While I was focused on the concert, I didn't notice that another virtual orchestra video was released that I recorded a track for. There was a production backlog for a while because life got in the way for some of the people who do the mixing. It's finally getting cleared, with a whole bunch of virtual performances being released in October. So this is actually something I recorded for back in January, finally out now.
This is the first movement of the Serenade in D major, Op. 36, by the early 20th century Czech composer Vítězslav Novák.
I haven't recorded anything for virtual orchestras since the Boulanger piece I posted earlier, but I do have plans to record a couple more tracks this month for projects that are relatively low effort for me because I played the pieces recently: Uranus from Holst's Planets, which I played in June, and the first movement of Brahms's 4th Symphony, which I played in September.

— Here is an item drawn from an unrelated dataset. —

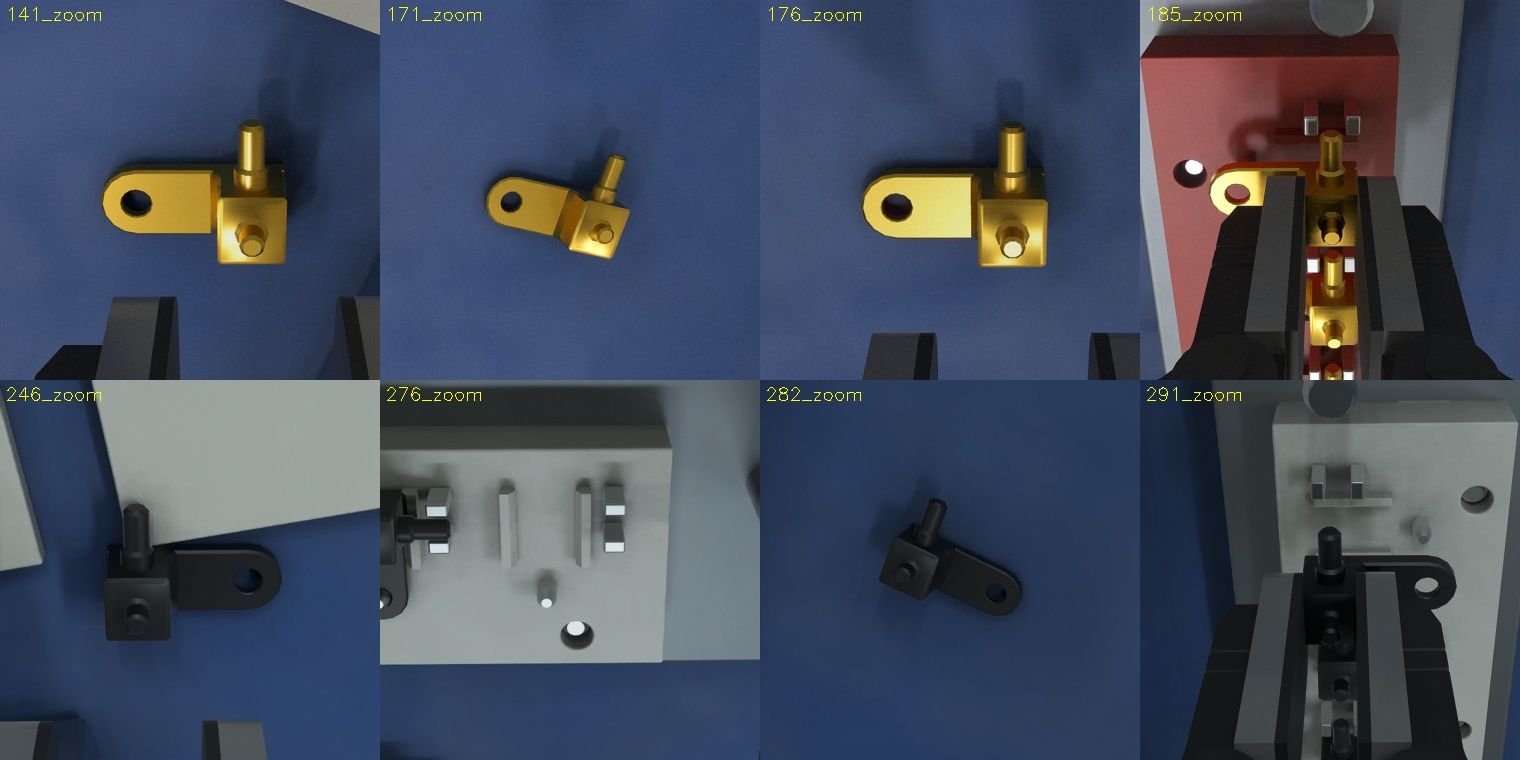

The project that I'm planning to host, Nepomuceno's overture to O Garatuja, is on hold until my brain is less foggy.
Oh, one more thing: this week I discovered (via YouTube) a viola sonata I hadn't been aware of, and it's going in the queue of pieces to learn eventually. I've already gone to IMSLP and printed the viola part. It's so obscure that a search for posts in all the Facebook viola groups I'm in didn't turn up a single mention of it, which is strange given how sparse the Romantic viola repertoire is. Seeing as Brahms is my favorite composer, and Ludvig Norman had exactly the same influences as Brahms and was associated with some of the same people, it's probably not surprising that I'd like his work.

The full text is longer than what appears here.